Catégorie : Bonnes Pratiques

La lutte contre les minerais de conflit se poursuit à Bruxelles

Une nouvelle analyse réalisée par Global Witness révèle que les entreprises font entrer en Europe des minerais valant des milliards d’euros sans devoir dévoiler si leurs achats financent des groupes armés ou des violations des droits de l’homme dans des pays ravagés par un conflit.

Ces minerais entrent dans la fabrication de produits tels que les téléphones et ordinateurs portables, mais aussi les voitures ou les ampoules électriques. En République démocratique du Congo, en Colombie et en République centrafricaine, ce commerce alimente des conflits meurtriers qui ont conduit au déplacement de plus de 9,4 millions de personnes et ont mené à des violations flagrantes des droits de l’homme. En Colombie, les sociétés minières sont elles-mêmes associées à des violations des droits de l’homme.

Les minerais des conflits rapportent des milliards
Selon cette nouvelle étude, l’année dernière, l’UE comptait pour près du quart (28,5 milliards d’euros) du commerce mondial de métaux et minerais d’étain, de tungstène, de tantale et d’or. La même année, l’UE a importé 240 millions de téléphones portables et plus de 100 millions d’ordinateurs portables qui contenaient tous ces minerais. À l’heure actuelle, les entreprises ne sont pas tenues de s’assurer que les bénéfices de ce commerce ne tombent pas entre de mauvaises mains.

D’énormes quantités de marchandises sont importées sans aucun contrôle dans des pays comme l’Allemagne, le Royaume-Uni et la France. L’Allemagne est le plus gros importateur de téléphones et ordinateurs portables de toute l’UE, avec quelque 9,6 millions d’ordinateurs portables et 28,6 millions de téléphones portables en 2013, pour une valeur totale de 18,2 milliards d’euros. Le Royaume-Uni est le deuxième plus gros importateur de téléphones et ordinateurs portables, les Pays-Bas occupent la troisième position, et la France la quatrième.

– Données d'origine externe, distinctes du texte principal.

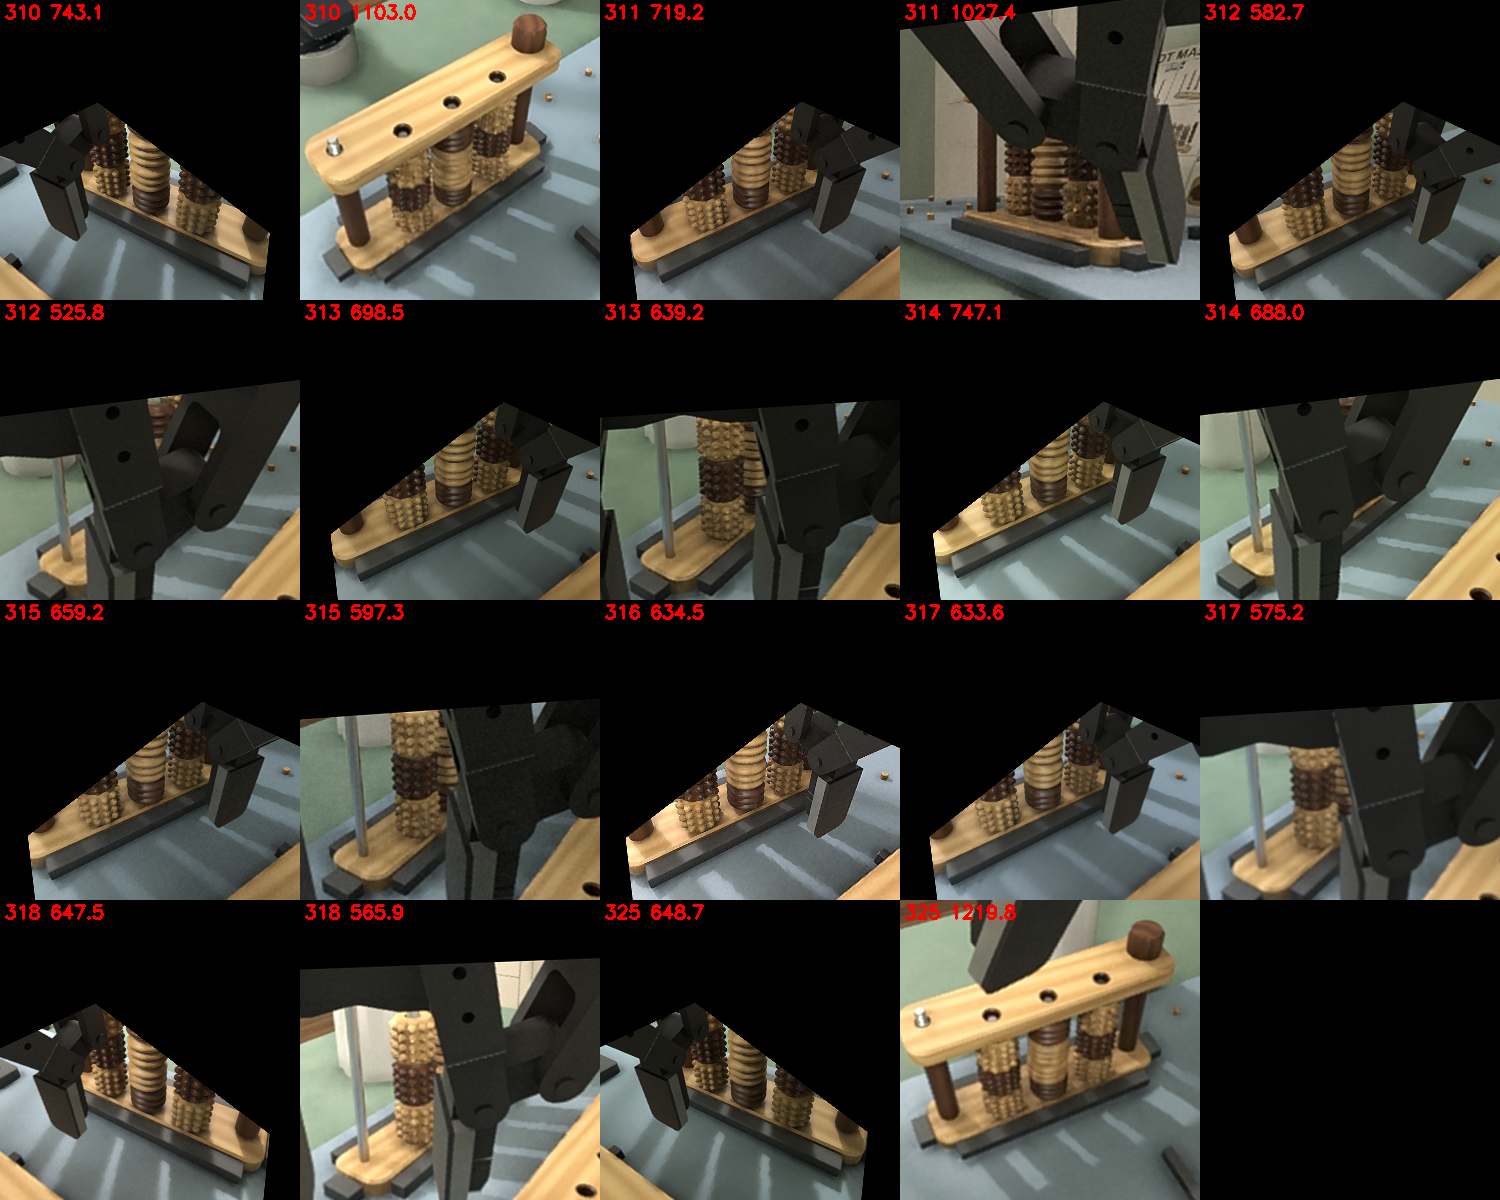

« Il faut que l’UE mette en place une réglementation digne de ce nom, qui s’attaque efficacement au lien entre le commerce européen et les violentes atteintes aux droits de l’homme sur les autres continents. L’approvisionnement responsable en minerais ne devrait pas être facultatif, il devrait faire partie des pratiques de chaque entreprise » estime la coalition d’ONG groupées derrière Global Witness.

L’Europe en retard sur ce sujet
Les États-Unis et une dizaine de pays d’Afrique centrale ont adopté des mesures qui exigent des entreprises qu’elles enquêtent sur leurs chaînes d’approvisionnement en minerais, mais l’UE n’a pris aucune disposition à cet égard. Alors que la demande mondiale de ressources naturelles augmente, l’UE risque de devenir une plaque tournante du commerce de minerais des conflits.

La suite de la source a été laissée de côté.